The Boyup Brook–Cranbrook railway was an authorised but never constructed railway line in the South West and Great Southern regions of Western Australia. The railway line was to connect Boyup Brook, located on the Donnybrook–Katanning railway, with Cranbrook on the Great Southern Railway.

==History==
The Great Southern Railway, connecting Beverley to Albany, had been opened in 1889 while the Donnybrook–Katanning railway reached Boyup Brook in 1909 and was completed to its full extend in 1912.

The Boyup Brook–Cranbrook Railway Act 1926, an act by the Parliament of Western Australia granted assent on 16 December 1926, authorised the construction of a 161 km long railway line from Manjimup to Mount Barker.

The new railway line was to head south-east from Boyup Brook for 66 km, then east for 25 km. From there, the railway line was to head north-east for 11 km, then east for 36 km and, finally, south-east again for 23 km to Cranbrook.

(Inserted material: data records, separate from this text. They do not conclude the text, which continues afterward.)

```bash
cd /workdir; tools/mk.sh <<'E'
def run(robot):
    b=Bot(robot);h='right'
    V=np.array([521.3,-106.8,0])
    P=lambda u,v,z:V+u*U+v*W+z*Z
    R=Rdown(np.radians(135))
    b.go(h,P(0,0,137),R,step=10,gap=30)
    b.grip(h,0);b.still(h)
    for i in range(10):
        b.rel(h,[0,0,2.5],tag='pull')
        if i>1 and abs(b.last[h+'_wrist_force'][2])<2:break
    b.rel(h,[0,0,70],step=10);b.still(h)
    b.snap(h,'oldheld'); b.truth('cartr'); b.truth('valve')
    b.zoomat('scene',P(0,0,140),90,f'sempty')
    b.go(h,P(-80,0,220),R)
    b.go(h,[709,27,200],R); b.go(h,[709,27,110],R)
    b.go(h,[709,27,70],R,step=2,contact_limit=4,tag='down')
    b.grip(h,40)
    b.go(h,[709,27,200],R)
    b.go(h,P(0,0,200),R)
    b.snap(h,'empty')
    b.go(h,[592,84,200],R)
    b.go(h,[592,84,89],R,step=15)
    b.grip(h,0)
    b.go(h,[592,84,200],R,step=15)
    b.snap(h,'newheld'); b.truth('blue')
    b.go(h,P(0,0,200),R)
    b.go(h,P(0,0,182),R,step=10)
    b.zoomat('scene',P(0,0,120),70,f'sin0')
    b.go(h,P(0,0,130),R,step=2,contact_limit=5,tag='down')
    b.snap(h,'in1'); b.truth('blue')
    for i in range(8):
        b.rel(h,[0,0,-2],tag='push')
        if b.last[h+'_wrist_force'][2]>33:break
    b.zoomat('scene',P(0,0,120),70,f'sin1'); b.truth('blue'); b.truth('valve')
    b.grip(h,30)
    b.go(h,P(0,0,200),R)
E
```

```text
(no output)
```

The line, at the time of approval, was one of three east-west railway lines planned to connect the existing railway lines in the South West region with the Great Southern Railway. Further south, the Manjimup–Mount Barker railway had been authorised days after the Boyup Brook to Cranbrook one. The Pemberton to Denmark line, further south, near the coast, was the third of these but, unlike the other two, never authorised. It would have connected to the Elleker to Nornalup railway line at Denmark. The three lines were part of a plan to have railways in the area spaced 40 km apart, to ensure no farm in the region would be more than 20 km from a railway line. The cost of the railway lines was estimated in 1927 as £A 2,300 per mile but it was acknowledged that this cost could rise, depending on difficulties encountered.

The survey for the Boyup Brook to Cranbrook line were reported as ongoing in May 1928. In August 1929, it was reported that the Manjimup to Mount Barker and Boyup Brook to Cranbrook lines had been deferred and their lack of construction was negatively affecting the Port of Albany, where trade from the lines would flow through. In August 1930 it was announced that the state government had already abandoned the plan to build the railway line back in September 1928.

Some construction of the line took place in the early 1930s but stopped by 1933, with no public money available to purchase rails for the line. In August 1934, the state government's decision to remove railway sleepers from the partially constructed line caused local outrage.